Mega Man X6 is about as direct a continuation of Mega Man X5 as you could imagine, which isn’t great news for anyone who might have been expecting a fresh take on a deteriorating series. Level design continues to be frustrating and hunting for collectibles and upgrades more obtuse than ever. X6 does feature a more interesting arsenal than the previous game, but this does little to distract from the fact that some upgrades are locked behind rescuable reploids that can die before you get to them! The entire game is a slog only broken by reasonably tolerable boss fights.

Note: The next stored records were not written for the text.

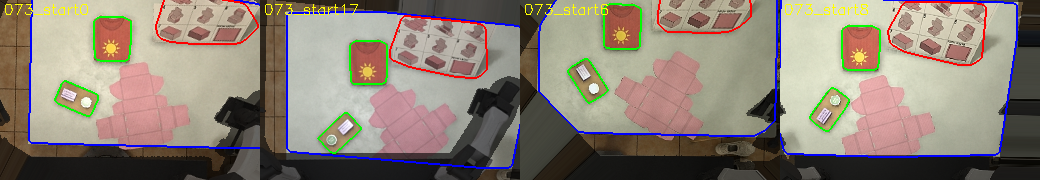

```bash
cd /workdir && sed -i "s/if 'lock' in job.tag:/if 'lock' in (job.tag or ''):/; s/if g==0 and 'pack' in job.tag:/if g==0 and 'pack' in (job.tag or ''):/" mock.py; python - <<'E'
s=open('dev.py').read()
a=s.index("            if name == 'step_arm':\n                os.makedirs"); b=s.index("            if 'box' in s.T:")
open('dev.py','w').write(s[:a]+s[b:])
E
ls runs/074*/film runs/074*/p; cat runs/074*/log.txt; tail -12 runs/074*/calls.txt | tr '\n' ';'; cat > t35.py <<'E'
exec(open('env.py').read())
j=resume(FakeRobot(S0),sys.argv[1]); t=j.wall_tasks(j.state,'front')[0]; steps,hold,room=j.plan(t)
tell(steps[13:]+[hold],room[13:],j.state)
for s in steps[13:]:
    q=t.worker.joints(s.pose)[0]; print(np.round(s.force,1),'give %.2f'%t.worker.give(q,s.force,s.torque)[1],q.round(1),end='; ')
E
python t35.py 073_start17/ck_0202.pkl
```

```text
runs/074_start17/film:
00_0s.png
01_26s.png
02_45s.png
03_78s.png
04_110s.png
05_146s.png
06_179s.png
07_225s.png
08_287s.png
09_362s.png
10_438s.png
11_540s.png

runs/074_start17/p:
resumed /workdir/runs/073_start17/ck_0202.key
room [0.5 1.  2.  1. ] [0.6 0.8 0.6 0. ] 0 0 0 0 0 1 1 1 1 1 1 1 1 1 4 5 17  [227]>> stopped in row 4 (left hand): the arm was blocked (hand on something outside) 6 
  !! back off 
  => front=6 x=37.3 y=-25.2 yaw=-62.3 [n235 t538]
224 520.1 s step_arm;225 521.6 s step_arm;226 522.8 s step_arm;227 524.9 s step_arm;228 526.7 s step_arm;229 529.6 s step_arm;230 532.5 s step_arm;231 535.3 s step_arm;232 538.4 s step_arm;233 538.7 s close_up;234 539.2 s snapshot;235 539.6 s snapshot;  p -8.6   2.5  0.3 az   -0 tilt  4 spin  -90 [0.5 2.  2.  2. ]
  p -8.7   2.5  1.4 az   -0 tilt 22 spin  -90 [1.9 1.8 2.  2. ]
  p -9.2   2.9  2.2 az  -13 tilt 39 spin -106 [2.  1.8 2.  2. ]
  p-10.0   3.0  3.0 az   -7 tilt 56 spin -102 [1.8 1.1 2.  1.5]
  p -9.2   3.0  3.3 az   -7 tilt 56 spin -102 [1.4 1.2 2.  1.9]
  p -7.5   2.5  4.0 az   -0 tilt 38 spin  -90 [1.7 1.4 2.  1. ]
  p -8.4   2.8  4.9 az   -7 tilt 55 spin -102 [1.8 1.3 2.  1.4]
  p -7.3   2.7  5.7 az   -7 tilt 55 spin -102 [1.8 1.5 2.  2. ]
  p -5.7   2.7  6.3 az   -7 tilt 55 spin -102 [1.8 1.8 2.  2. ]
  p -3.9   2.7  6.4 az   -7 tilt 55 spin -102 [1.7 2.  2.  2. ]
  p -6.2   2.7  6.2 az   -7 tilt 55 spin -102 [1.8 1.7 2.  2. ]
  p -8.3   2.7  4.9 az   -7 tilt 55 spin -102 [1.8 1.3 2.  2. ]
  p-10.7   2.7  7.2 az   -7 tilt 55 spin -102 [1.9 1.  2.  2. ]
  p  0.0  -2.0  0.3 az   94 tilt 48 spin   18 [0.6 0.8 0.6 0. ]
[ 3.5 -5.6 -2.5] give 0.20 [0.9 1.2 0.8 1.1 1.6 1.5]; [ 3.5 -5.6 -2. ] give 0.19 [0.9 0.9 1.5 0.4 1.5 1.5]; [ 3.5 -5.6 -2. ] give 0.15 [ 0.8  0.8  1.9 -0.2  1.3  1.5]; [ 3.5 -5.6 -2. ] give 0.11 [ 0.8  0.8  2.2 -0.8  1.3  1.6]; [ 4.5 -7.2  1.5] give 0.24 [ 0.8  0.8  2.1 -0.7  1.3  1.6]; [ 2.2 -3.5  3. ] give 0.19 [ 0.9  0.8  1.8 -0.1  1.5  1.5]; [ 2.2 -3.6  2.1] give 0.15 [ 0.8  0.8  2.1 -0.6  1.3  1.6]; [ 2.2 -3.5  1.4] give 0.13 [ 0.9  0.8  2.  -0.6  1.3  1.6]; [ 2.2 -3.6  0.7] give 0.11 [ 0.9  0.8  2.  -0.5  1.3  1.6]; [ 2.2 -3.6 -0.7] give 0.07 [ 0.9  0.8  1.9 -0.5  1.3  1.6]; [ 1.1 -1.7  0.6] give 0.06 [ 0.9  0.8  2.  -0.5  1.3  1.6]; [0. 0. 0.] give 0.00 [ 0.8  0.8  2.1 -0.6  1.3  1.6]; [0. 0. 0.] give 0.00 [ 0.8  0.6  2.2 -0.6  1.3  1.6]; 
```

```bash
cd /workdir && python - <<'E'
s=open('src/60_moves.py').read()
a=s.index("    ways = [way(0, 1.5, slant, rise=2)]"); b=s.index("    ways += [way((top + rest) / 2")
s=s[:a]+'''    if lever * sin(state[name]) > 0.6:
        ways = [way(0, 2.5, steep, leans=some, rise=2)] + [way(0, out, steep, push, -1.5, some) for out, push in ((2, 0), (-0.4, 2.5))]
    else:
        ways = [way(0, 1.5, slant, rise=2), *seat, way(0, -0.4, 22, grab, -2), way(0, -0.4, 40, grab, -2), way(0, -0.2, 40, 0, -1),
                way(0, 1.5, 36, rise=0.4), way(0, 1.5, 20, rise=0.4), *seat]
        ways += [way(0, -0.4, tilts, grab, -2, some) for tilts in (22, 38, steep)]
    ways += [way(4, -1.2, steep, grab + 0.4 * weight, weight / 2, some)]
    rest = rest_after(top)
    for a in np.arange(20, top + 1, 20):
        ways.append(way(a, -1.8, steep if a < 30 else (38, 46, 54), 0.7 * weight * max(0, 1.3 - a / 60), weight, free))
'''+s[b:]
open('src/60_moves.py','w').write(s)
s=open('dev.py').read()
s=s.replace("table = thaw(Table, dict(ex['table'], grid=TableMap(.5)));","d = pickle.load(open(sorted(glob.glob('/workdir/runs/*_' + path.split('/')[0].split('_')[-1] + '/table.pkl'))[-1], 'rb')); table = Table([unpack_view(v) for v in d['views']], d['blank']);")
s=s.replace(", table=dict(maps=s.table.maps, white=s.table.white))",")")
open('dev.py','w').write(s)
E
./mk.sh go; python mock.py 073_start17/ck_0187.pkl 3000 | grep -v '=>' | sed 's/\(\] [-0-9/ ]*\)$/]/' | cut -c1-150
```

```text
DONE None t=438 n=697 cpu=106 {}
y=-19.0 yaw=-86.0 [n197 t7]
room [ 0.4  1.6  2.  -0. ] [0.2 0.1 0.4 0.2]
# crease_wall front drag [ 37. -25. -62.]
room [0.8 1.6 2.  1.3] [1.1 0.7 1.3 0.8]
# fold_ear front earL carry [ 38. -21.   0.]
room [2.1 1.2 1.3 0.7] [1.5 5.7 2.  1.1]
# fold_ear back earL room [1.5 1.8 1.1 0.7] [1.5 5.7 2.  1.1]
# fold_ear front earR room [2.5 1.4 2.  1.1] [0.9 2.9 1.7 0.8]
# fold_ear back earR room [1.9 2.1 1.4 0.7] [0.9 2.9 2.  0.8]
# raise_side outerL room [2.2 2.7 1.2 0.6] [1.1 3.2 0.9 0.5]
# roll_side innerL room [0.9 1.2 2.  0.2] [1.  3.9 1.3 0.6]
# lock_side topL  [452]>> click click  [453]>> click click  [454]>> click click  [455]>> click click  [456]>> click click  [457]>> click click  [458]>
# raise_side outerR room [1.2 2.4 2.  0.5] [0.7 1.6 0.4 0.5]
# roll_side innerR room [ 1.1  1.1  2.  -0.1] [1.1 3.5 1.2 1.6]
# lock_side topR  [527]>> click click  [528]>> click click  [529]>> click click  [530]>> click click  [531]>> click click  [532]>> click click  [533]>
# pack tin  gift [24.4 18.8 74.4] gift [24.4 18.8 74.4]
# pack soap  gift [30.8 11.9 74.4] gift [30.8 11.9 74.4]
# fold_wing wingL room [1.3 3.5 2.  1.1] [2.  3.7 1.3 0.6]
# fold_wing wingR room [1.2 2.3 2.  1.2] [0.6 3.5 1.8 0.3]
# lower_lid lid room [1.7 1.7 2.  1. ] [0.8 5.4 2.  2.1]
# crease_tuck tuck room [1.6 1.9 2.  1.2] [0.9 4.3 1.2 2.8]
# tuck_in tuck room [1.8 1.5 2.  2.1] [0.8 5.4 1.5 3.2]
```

While Mega Man X4 was solid all around, X5 is a mess. It also establishes some tropes that the series could have done without, like the poorly explained virus mechanic and the ability to rescue reploids scattered around various stages. Rescuing reploids ultimately amounts to an annoying chore, especially since it’s generally a nightmare to navigate the game’s levels. This is never more true than in Volt Kraken’s stage, likely the worst auto-scrolling level in the entire series. Death is likely within its first few seconds. There is little of redeeming value for X5 aside from its traditional core gameplay.
Mega Man X4 finally pulled out all the stops for its debut on the PlayStation by upgrading Zero to a fully playable character that learns entirely different abilities than X. Zero’s also much more responsive than in his X3 appearance. Because he must dispatch his enemies in melee, his playstyle is considerably riskier than the range-centric X. X4 in general has a much glossier 2D look than its predecessors and feels floaty and slightly less fluid. X4 does a lot well, but commits a sin the X series would continue to repeat by featuring a miserable auto-scrolling jet bike level.
Mega Man X3 is often considered to be among the hardest in the series thanks in no small part to stage-hopping minibosses that must be defeated in order to unlock all of the game’s content. It’s also notable as being the first game in the series to feature energy saber-wielding Zero as a playable character, although in an admittedly limited capacity. He feels especially sluggish to play when compared to later iterations. For X, a new vertical air dash causes more problems than it solves. X3 is a tad more frustrating than the first two games but otherwise pretty strong.
Always content to capitalize on their successes, Capcom quickly released a follow-up to Mega Man X with a very similar formula. X2 works in much the way its predecessor does but adds some new traversal mechanics to even further distance (heh) itself from the classic series. Air dashing is a lot of fun, although occasionally unwieldy. The arsenal of weaponry at X’s disposal is noticeably less impressive, though, and a series of annoying roaming bosses that pop up in random stages is a sore point. A less than memorable soundtrack also does it no favors. MMX2 is serviceable but nonessential.
The classic Mega Man series stayed on the NES for six games until Mega Man X arrived on the SNES in 1993 as a paradigm shift for a traditionally campy series about a wacky robot boy vanquishing a series of themed villainous robot men. Mega Man X is sleeker, has more action, and emphasizes platforming less. Gone are languid slides and hops for fast dashes and wall jumping. It’s remarkably fluid to play and has a killer soundtrack that has lived on in the gaming music community for decades after its original release. Mega Man X just gets everything right.